Ella no supo qué contestar a eso y además su interlocutor prorrumpió en carcajadas y se dirigió al joven del turbante cortesano en tono burlón. A todos les parecía muy divertido y el joven esbozaba una media sonrisa. El intérprete no estaba seguro de que tuviera que traducir aquella chanza y acabó farfullando que aquel hombre era el príncipe Mulhad, hijo de la segunda esposa del rey, al que por aquella regla de tres cabía considerar como ilegítimo. Isabel deseó hacerse invisible en aquel preciso instante y bajó la cabeza buscando algún tipo de argumento que la sacara del atolladero, pero fue el rey quien terció en el asunto, no sin cierto regocijo por el cariz que había tomado la conversación.

—Como suponíais, conozco el estado de vuestro reino —le dijo, para zanjar los chistes de su consejo—. ¿Qué habéis venido a buscar a Granada?

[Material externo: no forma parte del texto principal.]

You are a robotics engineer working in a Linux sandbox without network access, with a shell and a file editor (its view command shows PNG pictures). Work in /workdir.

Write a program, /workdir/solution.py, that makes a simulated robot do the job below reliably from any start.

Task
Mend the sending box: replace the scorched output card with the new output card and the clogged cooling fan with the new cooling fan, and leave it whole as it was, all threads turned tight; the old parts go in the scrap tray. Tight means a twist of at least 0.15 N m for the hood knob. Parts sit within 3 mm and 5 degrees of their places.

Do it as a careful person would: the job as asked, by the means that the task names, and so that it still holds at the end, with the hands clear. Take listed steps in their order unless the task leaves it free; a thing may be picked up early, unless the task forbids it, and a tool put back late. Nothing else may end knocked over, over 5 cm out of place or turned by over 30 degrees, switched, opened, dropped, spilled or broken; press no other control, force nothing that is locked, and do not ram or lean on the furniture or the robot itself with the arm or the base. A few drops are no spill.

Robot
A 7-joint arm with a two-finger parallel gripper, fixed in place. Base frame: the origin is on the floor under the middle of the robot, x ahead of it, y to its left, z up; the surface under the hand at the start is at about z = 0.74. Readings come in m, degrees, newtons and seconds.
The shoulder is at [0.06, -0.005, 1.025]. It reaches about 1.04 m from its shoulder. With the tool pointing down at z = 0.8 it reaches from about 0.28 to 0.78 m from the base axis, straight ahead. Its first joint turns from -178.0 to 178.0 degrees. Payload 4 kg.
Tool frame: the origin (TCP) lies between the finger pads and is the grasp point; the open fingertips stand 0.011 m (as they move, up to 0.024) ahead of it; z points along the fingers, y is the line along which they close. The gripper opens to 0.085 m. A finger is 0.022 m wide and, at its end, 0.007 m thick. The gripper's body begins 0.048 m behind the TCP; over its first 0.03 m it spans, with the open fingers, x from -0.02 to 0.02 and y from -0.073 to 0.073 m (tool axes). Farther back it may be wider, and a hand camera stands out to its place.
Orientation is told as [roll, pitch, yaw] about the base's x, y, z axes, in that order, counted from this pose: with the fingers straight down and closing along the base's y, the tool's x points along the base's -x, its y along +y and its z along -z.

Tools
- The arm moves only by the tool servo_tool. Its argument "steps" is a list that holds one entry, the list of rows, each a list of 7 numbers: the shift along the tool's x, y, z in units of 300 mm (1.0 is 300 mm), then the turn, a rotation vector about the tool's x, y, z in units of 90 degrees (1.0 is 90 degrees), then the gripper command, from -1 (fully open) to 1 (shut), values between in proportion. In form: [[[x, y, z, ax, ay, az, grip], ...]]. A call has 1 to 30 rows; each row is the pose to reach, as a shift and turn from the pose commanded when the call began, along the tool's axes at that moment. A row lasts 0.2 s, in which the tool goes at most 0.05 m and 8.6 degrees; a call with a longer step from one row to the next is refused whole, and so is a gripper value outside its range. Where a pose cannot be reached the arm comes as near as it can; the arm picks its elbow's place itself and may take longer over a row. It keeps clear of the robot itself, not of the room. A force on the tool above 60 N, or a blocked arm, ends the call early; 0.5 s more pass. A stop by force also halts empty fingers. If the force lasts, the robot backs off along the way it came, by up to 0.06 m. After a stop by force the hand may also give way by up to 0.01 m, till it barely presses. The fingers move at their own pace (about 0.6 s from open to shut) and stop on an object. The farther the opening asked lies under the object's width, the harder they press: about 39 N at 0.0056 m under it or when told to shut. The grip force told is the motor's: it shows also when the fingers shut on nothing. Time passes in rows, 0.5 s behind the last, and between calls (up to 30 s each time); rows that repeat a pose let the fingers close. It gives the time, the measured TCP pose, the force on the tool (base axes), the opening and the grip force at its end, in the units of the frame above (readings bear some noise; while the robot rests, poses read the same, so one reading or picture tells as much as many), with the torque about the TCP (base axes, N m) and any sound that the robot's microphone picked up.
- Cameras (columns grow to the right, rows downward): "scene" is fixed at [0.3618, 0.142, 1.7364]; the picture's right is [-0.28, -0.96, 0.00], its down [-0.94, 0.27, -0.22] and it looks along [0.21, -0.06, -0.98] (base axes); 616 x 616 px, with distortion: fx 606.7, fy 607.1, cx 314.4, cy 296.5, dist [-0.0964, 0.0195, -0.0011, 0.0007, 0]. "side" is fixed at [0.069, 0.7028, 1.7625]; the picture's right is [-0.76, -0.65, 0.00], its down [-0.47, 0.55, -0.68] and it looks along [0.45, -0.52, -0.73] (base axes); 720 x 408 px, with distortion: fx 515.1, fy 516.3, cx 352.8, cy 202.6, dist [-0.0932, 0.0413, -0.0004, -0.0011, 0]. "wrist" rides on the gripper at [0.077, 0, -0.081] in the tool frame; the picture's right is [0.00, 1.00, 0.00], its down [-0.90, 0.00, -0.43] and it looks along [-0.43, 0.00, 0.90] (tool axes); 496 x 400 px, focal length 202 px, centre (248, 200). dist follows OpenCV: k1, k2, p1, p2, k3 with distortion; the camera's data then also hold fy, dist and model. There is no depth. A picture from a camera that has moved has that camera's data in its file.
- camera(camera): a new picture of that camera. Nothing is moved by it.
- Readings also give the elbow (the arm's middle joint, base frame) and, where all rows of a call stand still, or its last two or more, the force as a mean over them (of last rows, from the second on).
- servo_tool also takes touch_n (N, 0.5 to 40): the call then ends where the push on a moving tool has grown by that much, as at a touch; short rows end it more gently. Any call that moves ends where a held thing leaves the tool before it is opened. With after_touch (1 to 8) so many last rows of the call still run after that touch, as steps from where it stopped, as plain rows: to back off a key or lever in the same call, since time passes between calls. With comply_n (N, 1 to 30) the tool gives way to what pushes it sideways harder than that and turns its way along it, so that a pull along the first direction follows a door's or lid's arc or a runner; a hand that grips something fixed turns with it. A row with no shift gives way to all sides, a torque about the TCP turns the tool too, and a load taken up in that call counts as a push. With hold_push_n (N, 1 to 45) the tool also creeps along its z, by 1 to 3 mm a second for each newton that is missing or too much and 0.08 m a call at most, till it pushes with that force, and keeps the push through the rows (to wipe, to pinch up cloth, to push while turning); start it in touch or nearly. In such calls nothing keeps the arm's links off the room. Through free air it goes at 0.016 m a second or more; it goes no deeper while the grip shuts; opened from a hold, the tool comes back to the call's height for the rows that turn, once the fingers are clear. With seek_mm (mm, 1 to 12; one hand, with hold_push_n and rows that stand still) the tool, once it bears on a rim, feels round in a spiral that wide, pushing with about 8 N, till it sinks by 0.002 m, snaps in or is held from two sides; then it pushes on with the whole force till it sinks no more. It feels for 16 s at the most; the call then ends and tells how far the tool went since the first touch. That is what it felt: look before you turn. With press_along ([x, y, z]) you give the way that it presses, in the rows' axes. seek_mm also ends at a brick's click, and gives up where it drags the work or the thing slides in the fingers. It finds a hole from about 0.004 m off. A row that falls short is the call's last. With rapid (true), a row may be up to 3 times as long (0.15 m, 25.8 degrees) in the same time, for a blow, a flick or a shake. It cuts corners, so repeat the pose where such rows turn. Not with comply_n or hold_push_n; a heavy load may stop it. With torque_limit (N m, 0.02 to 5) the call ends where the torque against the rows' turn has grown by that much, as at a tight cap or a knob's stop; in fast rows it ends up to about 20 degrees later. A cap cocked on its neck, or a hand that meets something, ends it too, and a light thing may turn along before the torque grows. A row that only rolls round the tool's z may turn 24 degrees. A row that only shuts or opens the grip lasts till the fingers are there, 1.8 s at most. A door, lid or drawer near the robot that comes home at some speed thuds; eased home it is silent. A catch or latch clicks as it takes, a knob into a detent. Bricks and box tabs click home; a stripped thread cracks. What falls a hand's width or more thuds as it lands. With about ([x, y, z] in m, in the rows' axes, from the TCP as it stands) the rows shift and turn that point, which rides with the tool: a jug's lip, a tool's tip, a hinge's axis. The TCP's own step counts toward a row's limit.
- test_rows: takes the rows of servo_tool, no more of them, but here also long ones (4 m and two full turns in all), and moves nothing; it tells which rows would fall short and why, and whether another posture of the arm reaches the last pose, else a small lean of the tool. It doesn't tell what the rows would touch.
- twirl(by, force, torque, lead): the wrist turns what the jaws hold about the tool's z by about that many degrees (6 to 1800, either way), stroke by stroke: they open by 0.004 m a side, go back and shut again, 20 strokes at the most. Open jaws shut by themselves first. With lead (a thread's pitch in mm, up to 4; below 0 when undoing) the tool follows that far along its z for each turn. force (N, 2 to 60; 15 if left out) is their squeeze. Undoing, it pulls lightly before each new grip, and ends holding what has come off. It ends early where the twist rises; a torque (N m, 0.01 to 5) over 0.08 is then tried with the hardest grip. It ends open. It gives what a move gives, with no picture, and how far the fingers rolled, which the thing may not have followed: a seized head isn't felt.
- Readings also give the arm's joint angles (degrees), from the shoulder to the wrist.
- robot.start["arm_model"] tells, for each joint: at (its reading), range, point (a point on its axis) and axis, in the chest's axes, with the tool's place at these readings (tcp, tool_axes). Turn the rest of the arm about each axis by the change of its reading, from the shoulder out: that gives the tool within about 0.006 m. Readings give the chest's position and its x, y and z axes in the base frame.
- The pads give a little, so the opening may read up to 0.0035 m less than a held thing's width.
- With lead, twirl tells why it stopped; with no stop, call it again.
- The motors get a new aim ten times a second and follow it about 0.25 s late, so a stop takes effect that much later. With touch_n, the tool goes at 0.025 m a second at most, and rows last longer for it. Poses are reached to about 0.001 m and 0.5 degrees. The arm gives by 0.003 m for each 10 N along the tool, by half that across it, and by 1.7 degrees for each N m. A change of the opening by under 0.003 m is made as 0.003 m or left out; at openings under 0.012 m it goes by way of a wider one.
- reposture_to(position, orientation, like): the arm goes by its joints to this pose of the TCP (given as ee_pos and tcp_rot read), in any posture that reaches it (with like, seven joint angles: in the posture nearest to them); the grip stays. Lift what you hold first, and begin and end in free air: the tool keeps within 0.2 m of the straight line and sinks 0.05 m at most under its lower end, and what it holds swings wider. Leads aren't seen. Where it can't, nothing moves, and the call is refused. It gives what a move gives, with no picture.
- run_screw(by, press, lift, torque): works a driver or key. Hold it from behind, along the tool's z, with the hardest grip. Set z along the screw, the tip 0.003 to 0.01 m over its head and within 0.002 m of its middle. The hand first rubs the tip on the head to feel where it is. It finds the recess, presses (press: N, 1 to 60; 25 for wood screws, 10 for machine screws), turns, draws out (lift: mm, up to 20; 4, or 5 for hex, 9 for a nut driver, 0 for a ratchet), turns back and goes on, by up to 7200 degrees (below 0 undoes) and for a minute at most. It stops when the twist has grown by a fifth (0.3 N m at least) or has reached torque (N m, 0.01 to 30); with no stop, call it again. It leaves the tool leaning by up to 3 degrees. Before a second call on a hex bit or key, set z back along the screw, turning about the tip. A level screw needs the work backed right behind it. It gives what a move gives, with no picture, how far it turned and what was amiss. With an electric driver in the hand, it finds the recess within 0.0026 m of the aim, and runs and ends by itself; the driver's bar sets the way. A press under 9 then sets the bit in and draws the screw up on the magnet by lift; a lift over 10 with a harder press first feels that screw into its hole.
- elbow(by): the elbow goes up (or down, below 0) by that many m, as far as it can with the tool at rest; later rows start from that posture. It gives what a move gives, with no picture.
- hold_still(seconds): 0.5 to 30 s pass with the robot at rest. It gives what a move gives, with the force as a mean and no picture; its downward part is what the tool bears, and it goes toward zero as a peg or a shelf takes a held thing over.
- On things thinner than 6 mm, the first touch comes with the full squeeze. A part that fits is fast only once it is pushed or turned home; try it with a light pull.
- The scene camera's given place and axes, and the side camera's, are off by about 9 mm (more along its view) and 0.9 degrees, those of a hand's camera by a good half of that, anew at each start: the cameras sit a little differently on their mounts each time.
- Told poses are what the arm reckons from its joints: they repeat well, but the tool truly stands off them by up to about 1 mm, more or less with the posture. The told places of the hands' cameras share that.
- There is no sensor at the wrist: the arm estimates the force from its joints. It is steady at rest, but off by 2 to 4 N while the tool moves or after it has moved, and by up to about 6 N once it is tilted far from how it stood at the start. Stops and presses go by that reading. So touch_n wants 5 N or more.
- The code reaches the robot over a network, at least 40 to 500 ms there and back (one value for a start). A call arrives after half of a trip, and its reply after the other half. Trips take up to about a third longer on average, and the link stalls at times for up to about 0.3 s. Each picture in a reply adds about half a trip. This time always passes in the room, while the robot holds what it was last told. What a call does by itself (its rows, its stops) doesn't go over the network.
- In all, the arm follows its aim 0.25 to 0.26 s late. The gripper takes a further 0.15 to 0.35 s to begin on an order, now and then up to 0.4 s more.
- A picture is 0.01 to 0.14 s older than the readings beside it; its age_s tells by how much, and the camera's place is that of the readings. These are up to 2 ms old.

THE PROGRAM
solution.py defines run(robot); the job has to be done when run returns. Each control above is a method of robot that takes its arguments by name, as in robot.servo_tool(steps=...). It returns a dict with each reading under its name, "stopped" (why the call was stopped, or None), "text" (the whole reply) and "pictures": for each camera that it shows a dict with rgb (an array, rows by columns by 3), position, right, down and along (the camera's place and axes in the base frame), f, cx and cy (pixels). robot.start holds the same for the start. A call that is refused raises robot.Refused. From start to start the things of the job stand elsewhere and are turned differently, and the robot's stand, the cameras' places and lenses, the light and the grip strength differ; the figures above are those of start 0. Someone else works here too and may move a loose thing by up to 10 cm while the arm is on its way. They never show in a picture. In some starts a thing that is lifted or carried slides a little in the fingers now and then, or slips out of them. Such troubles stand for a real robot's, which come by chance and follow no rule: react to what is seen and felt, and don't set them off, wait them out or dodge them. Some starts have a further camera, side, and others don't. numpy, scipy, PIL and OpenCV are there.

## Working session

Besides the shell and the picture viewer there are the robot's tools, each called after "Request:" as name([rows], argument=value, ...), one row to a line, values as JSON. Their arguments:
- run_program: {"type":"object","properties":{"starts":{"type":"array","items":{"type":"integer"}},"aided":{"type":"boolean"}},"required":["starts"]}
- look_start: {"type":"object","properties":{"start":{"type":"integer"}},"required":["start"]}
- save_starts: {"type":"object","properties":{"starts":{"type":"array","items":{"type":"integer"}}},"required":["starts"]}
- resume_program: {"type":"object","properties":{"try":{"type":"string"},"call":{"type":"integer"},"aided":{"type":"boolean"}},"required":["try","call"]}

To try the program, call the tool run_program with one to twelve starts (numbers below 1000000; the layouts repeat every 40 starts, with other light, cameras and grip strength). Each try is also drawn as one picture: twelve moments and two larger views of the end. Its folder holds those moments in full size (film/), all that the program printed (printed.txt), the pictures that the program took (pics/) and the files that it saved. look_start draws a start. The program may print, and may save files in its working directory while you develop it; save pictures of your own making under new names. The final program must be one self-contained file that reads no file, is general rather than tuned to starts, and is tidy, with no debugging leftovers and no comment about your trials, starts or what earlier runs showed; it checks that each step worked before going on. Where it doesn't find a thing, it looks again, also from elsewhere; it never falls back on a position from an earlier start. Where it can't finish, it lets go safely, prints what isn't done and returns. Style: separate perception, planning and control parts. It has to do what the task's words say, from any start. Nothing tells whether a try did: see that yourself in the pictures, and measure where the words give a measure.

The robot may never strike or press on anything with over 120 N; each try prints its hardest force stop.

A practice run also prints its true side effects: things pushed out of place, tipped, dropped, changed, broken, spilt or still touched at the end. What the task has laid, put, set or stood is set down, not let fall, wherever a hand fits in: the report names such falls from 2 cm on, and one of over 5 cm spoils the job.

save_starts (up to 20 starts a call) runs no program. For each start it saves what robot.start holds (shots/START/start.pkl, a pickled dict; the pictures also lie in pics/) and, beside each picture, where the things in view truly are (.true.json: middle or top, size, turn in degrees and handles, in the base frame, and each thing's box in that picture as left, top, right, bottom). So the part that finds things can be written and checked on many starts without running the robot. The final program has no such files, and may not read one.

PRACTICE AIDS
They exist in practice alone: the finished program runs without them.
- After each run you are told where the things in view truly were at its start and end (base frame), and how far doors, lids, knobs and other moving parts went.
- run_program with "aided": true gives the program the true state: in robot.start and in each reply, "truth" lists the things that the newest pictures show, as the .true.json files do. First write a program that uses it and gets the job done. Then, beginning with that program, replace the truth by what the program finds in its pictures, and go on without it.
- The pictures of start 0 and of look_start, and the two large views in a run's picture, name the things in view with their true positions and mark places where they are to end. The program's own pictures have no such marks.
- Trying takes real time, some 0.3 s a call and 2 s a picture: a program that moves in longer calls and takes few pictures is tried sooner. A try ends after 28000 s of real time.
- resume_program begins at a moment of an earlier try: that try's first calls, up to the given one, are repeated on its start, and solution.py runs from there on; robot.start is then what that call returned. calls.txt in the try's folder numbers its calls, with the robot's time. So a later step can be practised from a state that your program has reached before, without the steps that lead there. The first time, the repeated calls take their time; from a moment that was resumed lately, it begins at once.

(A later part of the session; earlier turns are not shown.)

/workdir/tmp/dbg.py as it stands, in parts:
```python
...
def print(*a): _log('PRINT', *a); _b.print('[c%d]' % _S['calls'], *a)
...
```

—He venido a pedir vuestra ayuda.

—¿Qué tipo de ayuda?

—Militar, Majestad.

No bien el intérprete acabó de traducirla que los presentes expresaron su desaprobación sin reparos hasta que Muhammad ordenó silencio.

—¿Me pedís un ejército?

—Sí, Majestad. Sois la última esperanza de Castilla. Porque vuestra casa y la nuestra están unidas y porque si Castilla cae en manos de nuestros enemigos, todos estaremos en peligro.

—¿Todos? —intervino otro de los reunidos, de cabello blanco y con un parche en el ojo izquierdo.

—Todos —afirmó ella.

—¿Queréis que envíe un ejército a una guerra que está prácticamente perdida? —inquirió el monarca— ¿Y queréis que lo haga en base a conjeturas?

—No, Majestad. No solo por eso. Si permitimos que el barón de Mendoza se haga con el control del reino, no tardará mucho en romper la tregua de nuestros padres y declararos la guerra. Solo si Pedro está en el trono, finalizará la expansión de Castilla hacia el sur.

De nuevo se levantó un murmullo, pero esta vez más reflexivo que agresivo. Ella esperó, pues el intérprete no daba muestras de pretender informarla del contenido de la deliberación. Finalmente, el rey habló.

—Princesa de Castilla, reflexionaremos sobre vuestra petición y tendremos en cuenta vuestras palabras. Mañana celebraremos un consejo de guerra y tomaremos una decisión. Ahora retiraos, la resolución os será comunicada.

—¿No podré estar presente en ese consejo?

—No, mi señora, no podréis. Ya habéis sido escuchada. Retiraos y disfrutad de mi palacio. Se os proporcionaran todas las comodidades posibles.

Ella apretó los labios y repasó los semblantes de todos los presentes, como si quizá al ser ellos menos impenetrables que Muhammad, pudiera adivinar el rumbo que había tomado la cuestión. El resultado era descorazonador. Hizo una reverencia y dejó que la condujeran a la puerta, pero poco antes de llegar se volvió una última vez.

—Una cosa más. La guerra no está perdida —puntualizó—. Todavía no.

El intérprete, que se había hecho a un lado, fue cogido por sorpresa y tardó unos segundos en traducir sus palabras, pero Mulhad sonrió sin necesidad de esperar a escucharlas en su lengua.